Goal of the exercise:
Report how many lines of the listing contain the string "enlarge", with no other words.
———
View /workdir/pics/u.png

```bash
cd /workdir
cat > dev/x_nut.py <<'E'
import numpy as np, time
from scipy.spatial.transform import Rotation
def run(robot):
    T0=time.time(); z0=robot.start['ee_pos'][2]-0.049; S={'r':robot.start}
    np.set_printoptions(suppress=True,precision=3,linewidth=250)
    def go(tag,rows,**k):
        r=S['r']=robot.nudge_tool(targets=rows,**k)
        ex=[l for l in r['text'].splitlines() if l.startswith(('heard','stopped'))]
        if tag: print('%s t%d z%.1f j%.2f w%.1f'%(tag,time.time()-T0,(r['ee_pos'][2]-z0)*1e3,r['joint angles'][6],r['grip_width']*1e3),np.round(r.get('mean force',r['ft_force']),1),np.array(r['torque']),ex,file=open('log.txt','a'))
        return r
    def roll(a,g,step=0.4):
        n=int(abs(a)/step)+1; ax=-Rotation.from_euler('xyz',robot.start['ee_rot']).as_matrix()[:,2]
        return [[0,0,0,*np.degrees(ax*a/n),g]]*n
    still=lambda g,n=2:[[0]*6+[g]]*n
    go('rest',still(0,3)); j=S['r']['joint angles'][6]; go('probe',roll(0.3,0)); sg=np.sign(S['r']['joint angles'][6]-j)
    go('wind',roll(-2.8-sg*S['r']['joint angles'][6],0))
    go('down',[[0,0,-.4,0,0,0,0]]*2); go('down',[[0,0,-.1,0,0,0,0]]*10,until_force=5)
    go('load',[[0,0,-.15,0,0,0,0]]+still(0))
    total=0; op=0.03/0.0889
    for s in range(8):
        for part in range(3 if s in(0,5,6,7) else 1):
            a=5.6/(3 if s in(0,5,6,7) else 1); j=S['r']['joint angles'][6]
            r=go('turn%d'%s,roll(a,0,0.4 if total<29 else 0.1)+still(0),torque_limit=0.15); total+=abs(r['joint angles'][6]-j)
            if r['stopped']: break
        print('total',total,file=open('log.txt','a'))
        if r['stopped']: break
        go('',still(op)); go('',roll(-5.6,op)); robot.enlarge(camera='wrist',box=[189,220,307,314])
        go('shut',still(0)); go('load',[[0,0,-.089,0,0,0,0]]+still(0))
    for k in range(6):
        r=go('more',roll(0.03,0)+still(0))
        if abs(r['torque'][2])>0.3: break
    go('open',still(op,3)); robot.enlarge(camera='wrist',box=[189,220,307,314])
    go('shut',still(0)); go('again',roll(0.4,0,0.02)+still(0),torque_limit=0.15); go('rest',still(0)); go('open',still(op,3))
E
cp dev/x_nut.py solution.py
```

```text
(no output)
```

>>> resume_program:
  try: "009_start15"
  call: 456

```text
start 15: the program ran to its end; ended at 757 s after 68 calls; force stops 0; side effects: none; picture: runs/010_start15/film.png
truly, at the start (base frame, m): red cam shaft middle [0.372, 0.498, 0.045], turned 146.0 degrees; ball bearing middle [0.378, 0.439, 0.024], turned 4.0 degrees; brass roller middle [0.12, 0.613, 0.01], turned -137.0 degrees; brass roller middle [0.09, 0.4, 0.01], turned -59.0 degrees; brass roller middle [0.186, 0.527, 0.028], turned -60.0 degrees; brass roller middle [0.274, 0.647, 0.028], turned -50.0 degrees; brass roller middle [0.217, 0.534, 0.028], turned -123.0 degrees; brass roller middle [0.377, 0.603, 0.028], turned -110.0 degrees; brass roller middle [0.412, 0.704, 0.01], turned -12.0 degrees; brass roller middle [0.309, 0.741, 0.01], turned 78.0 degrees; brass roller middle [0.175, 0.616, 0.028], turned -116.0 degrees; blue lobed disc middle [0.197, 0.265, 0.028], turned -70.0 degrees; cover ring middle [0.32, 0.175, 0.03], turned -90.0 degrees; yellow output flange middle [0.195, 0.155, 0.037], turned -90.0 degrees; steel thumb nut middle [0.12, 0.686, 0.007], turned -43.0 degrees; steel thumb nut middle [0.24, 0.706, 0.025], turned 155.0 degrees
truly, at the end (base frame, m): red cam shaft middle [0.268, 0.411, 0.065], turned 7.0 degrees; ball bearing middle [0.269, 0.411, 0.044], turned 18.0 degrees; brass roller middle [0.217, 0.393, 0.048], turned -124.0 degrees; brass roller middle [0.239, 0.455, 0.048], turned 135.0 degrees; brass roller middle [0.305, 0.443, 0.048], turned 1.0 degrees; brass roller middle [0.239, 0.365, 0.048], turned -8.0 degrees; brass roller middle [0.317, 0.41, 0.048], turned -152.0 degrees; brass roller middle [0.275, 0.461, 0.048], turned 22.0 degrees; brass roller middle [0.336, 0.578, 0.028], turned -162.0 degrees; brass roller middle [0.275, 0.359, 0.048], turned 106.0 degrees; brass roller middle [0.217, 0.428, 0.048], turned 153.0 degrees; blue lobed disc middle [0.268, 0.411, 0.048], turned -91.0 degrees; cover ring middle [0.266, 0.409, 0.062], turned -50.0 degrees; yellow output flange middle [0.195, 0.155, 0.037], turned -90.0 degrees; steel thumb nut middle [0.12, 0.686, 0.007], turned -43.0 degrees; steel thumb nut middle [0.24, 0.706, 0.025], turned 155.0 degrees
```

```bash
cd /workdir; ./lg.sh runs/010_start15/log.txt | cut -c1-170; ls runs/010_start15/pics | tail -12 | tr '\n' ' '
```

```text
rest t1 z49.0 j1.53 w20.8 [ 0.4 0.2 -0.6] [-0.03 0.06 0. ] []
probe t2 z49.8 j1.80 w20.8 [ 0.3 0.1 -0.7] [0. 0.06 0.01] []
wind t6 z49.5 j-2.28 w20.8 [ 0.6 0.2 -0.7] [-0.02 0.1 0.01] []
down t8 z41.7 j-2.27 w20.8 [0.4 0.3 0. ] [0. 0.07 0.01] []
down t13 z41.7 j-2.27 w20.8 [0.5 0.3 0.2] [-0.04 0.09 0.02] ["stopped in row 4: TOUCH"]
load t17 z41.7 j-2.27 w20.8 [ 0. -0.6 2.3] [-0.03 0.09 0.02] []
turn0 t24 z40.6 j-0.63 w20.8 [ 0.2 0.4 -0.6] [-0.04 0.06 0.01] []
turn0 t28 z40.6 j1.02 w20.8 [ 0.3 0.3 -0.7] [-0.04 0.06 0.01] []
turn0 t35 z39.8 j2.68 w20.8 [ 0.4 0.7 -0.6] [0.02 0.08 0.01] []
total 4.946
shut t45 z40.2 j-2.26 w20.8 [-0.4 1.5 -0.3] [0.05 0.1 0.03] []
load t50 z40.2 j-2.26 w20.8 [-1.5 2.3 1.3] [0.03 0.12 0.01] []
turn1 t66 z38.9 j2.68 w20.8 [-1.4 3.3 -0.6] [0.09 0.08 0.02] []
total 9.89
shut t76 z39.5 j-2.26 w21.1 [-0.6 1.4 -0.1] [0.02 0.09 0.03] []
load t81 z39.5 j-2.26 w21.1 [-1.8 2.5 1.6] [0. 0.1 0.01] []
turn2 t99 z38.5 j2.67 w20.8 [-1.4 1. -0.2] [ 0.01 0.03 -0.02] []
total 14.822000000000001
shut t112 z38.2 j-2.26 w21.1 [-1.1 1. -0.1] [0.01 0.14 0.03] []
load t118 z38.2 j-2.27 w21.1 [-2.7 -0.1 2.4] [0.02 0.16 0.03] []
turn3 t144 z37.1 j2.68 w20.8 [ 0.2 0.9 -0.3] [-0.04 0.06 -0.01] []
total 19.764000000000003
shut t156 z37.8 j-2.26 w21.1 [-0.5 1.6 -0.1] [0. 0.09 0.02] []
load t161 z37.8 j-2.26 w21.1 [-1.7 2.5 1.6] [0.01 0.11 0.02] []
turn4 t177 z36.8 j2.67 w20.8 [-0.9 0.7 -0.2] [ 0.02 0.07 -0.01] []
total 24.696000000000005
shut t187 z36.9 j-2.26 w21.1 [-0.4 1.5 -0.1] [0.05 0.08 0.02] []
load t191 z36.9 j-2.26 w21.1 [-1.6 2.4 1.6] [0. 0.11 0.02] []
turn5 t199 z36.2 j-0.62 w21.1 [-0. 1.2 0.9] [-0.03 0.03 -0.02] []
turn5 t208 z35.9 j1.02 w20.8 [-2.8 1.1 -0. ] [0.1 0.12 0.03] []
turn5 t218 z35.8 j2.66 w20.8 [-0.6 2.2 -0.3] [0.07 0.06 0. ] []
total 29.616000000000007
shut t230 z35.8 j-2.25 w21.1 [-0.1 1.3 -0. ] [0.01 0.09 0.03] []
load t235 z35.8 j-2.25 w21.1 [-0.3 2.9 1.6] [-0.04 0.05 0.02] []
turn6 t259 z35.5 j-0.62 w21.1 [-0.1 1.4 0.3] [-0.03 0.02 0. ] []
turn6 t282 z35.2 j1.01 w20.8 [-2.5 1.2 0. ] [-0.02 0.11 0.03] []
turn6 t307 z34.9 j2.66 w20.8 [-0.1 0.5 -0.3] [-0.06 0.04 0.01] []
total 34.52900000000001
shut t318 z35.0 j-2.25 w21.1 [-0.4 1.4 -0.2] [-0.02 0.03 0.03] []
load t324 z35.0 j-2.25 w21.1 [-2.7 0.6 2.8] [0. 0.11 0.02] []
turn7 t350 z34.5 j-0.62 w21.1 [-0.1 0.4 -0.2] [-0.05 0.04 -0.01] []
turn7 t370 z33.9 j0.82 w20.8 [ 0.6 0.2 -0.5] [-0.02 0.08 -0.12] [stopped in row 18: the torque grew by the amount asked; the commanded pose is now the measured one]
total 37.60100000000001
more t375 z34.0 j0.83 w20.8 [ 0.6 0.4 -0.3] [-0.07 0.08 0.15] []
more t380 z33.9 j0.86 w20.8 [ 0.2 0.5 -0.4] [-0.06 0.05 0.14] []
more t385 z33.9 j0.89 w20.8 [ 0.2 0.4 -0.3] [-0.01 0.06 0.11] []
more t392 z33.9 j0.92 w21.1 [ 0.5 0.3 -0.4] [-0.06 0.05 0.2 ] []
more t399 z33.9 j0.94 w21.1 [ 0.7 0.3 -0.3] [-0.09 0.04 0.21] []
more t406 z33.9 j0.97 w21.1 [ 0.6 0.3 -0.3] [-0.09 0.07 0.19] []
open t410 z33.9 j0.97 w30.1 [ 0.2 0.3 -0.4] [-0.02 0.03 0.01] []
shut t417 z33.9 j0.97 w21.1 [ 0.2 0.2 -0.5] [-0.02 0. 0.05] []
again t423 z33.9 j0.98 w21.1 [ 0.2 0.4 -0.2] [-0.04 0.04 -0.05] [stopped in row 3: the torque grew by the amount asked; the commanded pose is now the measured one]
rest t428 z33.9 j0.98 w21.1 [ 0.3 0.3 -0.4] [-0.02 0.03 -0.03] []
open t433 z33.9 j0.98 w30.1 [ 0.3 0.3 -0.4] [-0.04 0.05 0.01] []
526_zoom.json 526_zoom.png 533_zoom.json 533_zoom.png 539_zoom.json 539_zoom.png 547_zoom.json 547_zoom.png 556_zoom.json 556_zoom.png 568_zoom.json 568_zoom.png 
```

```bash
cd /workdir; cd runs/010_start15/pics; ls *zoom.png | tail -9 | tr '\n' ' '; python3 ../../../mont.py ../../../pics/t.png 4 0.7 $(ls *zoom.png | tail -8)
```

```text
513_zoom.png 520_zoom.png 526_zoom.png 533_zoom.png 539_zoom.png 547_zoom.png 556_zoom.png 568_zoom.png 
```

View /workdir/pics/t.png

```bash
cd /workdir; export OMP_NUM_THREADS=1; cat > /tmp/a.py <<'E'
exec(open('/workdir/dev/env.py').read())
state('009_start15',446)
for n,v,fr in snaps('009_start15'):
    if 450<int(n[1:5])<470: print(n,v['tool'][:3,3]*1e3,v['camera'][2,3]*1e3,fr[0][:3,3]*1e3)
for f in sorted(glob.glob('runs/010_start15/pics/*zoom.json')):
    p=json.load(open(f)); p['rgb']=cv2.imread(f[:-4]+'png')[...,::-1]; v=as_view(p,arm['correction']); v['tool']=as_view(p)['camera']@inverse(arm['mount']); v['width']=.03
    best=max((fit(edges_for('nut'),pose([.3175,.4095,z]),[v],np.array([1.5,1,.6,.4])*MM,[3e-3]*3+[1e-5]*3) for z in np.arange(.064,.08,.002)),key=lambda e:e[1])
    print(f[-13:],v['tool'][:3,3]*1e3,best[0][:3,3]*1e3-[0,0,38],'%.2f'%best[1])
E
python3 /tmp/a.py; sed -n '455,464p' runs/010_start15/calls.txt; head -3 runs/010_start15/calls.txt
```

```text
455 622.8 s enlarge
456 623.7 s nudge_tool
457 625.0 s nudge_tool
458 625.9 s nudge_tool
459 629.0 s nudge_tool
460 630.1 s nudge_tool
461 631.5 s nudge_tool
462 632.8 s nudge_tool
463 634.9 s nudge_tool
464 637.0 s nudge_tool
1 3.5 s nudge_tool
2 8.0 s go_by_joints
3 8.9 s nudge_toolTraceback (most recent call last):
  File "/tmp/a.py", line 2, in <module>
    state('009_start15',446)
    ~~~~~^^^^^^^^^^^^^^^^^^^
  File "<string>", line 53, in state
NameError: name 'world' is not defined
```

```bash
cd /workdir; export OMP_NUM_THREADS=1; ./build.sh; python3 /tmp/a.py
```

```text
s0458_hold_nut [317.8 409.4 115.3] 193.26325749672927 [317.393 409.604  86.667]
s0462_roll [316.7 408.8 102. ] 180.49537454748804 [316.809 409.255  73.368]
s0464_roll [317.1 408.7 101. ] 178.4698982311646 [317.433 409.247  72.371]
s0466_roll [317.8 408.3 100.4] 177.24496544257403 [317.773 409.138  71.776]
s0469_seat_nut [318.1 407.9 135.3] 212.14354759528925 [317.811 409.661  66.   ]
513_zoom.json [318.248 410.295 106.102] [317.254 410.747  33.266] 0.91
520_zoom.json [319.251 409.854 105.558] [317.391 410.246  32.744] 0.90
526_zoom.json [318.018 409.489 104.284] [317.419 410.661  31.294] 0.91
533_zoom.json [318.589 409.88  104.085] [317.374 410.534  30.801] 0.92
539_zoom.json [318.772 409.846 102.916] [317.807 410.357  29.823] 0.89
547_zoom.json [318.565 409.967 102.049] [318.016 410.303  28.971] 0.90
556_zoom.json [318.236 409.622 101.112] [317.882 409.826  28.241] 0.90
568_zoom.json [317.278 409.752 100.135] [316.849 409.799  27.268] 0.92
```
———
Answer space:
3